Ева уже бегом спускалась к воде, на ходу обернулась и крикнула:
– Не скучайте!
Иона стоял спиной к морю и все равно видел, как Ева раздевалась, как подошла к воде и осторожно попробовала ногой воду.
– Ой! – Вода была холодная.
Ева зачерпнула пригоршню и намочила руки и плечи. Потом не спеша вошла в море.
Судьба издевалась над Ионой, чужое сердце вложила она ему в грудь, И теперь смеялась, потому что знала – не вырвать ему сердца, которое билось в гнилой и запутанной сети, и сеть эта звалась Ионой.
Ева возвращалась, и галька хрустела у нее под ногами. Иона не оборачивался.
– Извините, – сказала Ева, – я заставила вас ждать.
Иона оглянулся: Ева выжимала намокшие волосы.
– Я вся мокрая, – сказала Ева, – и в уши вода попала. – Она неловко, по-детски запрыгала на одной ноге, приложив ладонь к уху.
Иона отвел глаза в сторону. Ева шла босиком, держа в руках туфли.
– Как мало человеку нужно, чтобы быть счастливым, – говорила Ева. – Хотя не так уж это мало… Если бы вы знали, как хорошо было! Я заметила странную вещь: местные почему-то не купаются. Я не представляю: море под боком – и не купаются!
– Сейчас не до этого, – сказал Иона и остановился, потому что начинался асфальт. Не пойдет же она босиком по городу.

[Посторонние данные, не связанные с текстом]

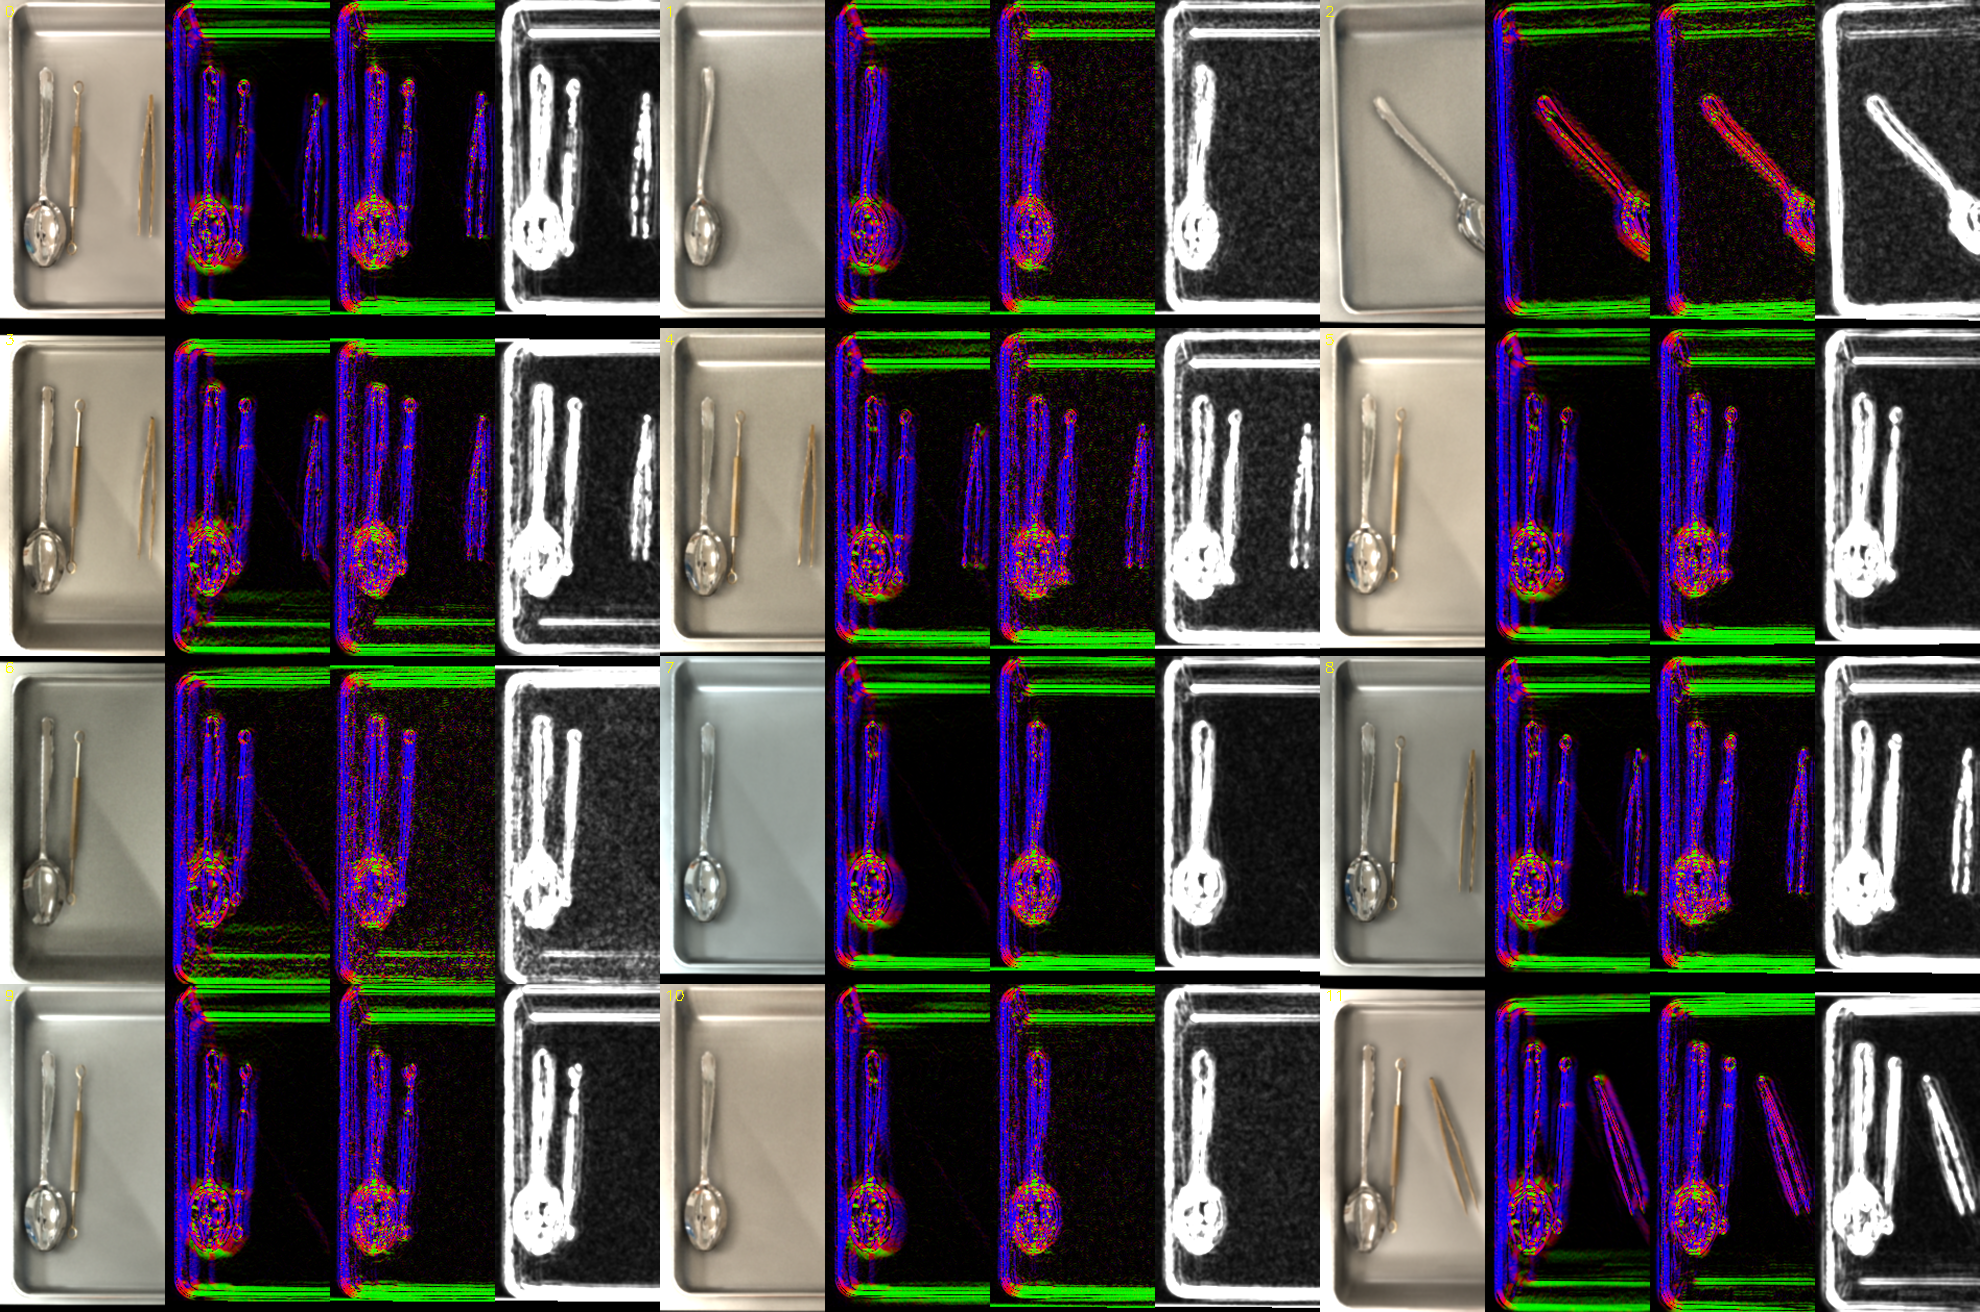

– Я понимаю, что сейчас не время, – продолжала Ева, – но знаете, о чем я думала, когда купалась: мне скоро тридцать два года, и жизнь моя кончена… Глупости! Когда мне было восемнадцать, тридцатилетние казались мне старухами, и я говорила: когда мне исполнится тридцать, я покончу с собой, потому что не хочу быть старой. Но ведь мне тридцать, а я ничего не чувствую. Ничего не изменилось. Как вы считаете?
– Я – старик, – негромко ответил Иона.
– Ну что вы! Вам далеко до старости!
– Обуйтесь, – сказал Иона и тотчас добавил» – Простудитесь.
Надевая туфли, Ева оперлась о плечо Ионы и коснулась его щеки своими мокрыми волосами. Иона вздрогнул и отпрянул от нее. Ева чуть не упала.
– В чем дело?! – удивленно спросила она.
– Ничего, – ответил Иона. – Пошли.
«В чем дело, – спросила она, ты слышишь, Иона? А ты просто осел, старый, глупый осел. В твоем возрасте пора быть умнее. Если хочешь что-то сказать – говори, а не то жизнь проходит, годы идут, и пеняй тогда на себя!»
– И все-таки арифметика бессильна перед человеком, – говорила Ева, – главное, чтоб сердце оставалось молодым, восемнадцатилетним.